Monarquia
Portugal foi governado por uma monarquia financeira, cujos responsáveis estão por ser julgados.
Para quando uma mudança de atitude?
Ainda agora começou a comissão parlamentar de inquérito e o pior já
se confirmou. A Caixa foi sempre vista pelos governantes como um
instrumento de poder ao seu serviço. Os recursos dos contribuintes foram
utilizados por alguns e em favor de poucos, deixando milhares de
milhões de euros em prejuízos numa factura ocultada durante mais de 15
anos, que é agora da responsabilidade do contribuinte.
Das muitas decisões desastrosas destacam-se o investimento em
Espanha, a tomada de participação no BCP, a concessão de créditos sem
garantias, a compra de várias participações em empresas cotadas (Cimpor,
EDP, ZON, BRISA, PT), a ajuda dada ao grupo Espírito Santo no controlo
da PT, entre muitas outras.
A guerra pela compra do BCP foi o culminar do desespero pelo
domínio absoluto do sistema financeiro. A desculpa foi convincente –
defesa dos centros de decisão nacionais. Mas como se pode defender uma
causa sem dinheiro? A resposta estava na utilização do dinheiro dos
contribuintes. O final foi trágico, com todas as grandes empresas a
perder accionistas de referência portugueses.
Os sucessivos governos foram cúmplices e tiveram a sua
responsabilidade no que foi uma fraude ao contribuinte. Retiravam-se
dividendos e, no fim de cada ano, devolvia-se esse montante ou mais em
aumentos de capital. Ao distribuir dividendos da CGD era possível
disfarçar o défice e apresentar contas que dependiam de resultados
financeiros, uma vez que os dividendos são contabilizados como receita.
Os aumentos de capital por sua vez acrescem à dívida, que não tem tanta
visibilidade como o défice. Desde 2007 já foram injectados na Caixa mais
de 3.850 mil milhões de euros em capital, sendo que o total se
aproximará dos 9 mil milhões de euros, concluído o presente plano de
recapitalização.
Os actores políticos, continuam a tentar passar a ideia que a
responsável pela catástrofe da Caixa foi a famigerada crise financeira.

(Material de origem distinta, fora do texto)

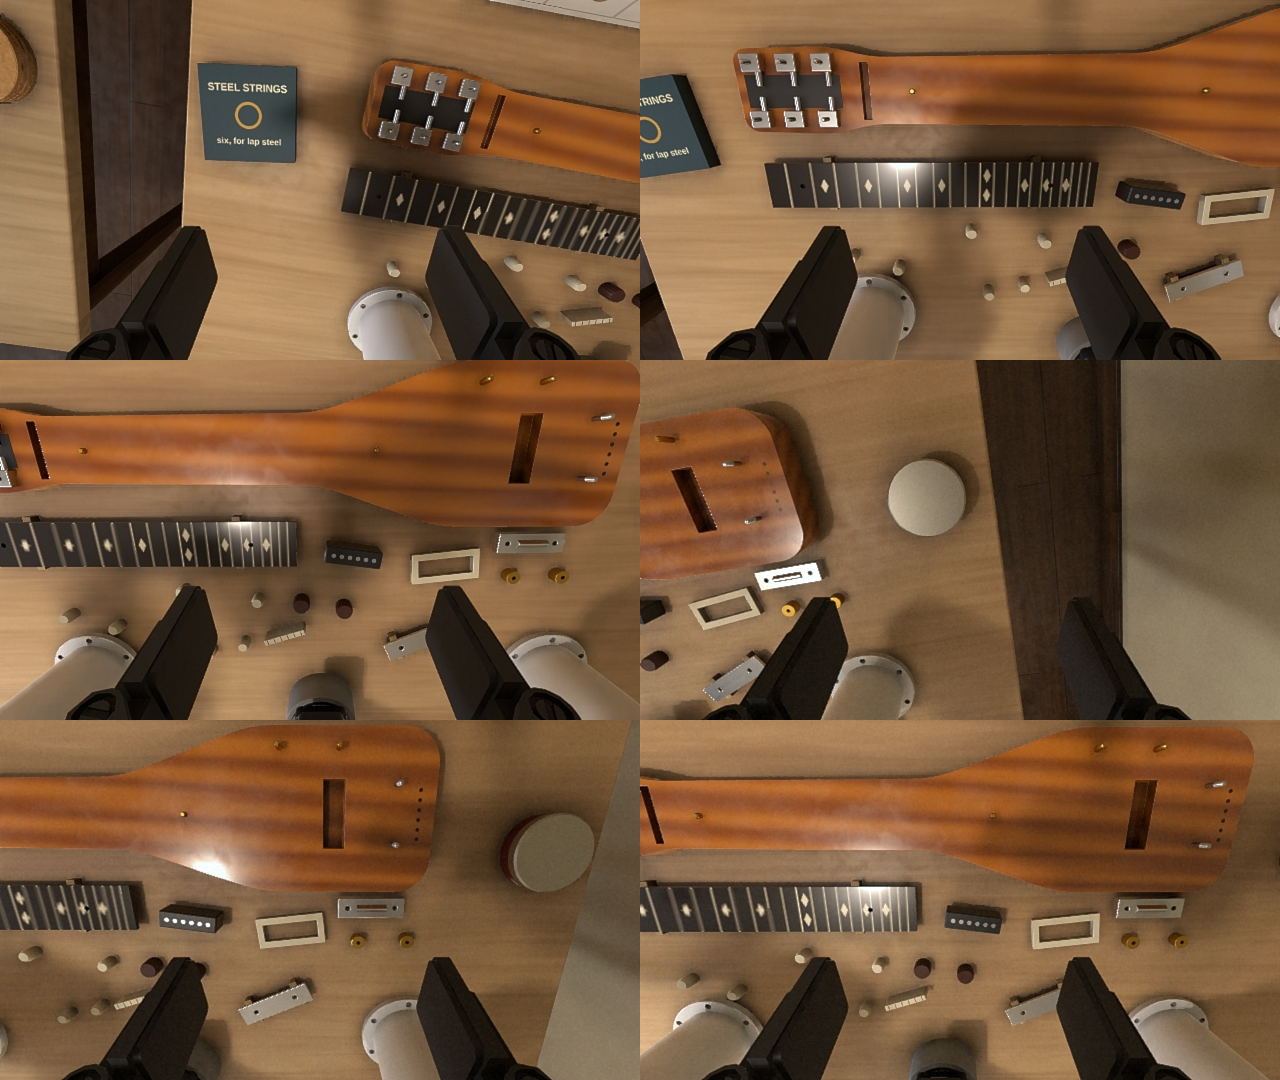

Ora esta apenas pôs a nu o que se estava a passar – uma monarquia
financeira, orquestrada por privilegiados, que ditou os destinos de
grupos económicos e elegeu vencedores com pés de barro. Neste campo
ninguém está a salvo: administrações, governos, troika, supervisores e
auditores. Todos de uma forma ou de outra tomaram parte nesta triste
história.
Os relatórios de auditorias e de gestão omitiram, por
desconhecimento ou não, as reais imparidades e fragilidades da Caixa.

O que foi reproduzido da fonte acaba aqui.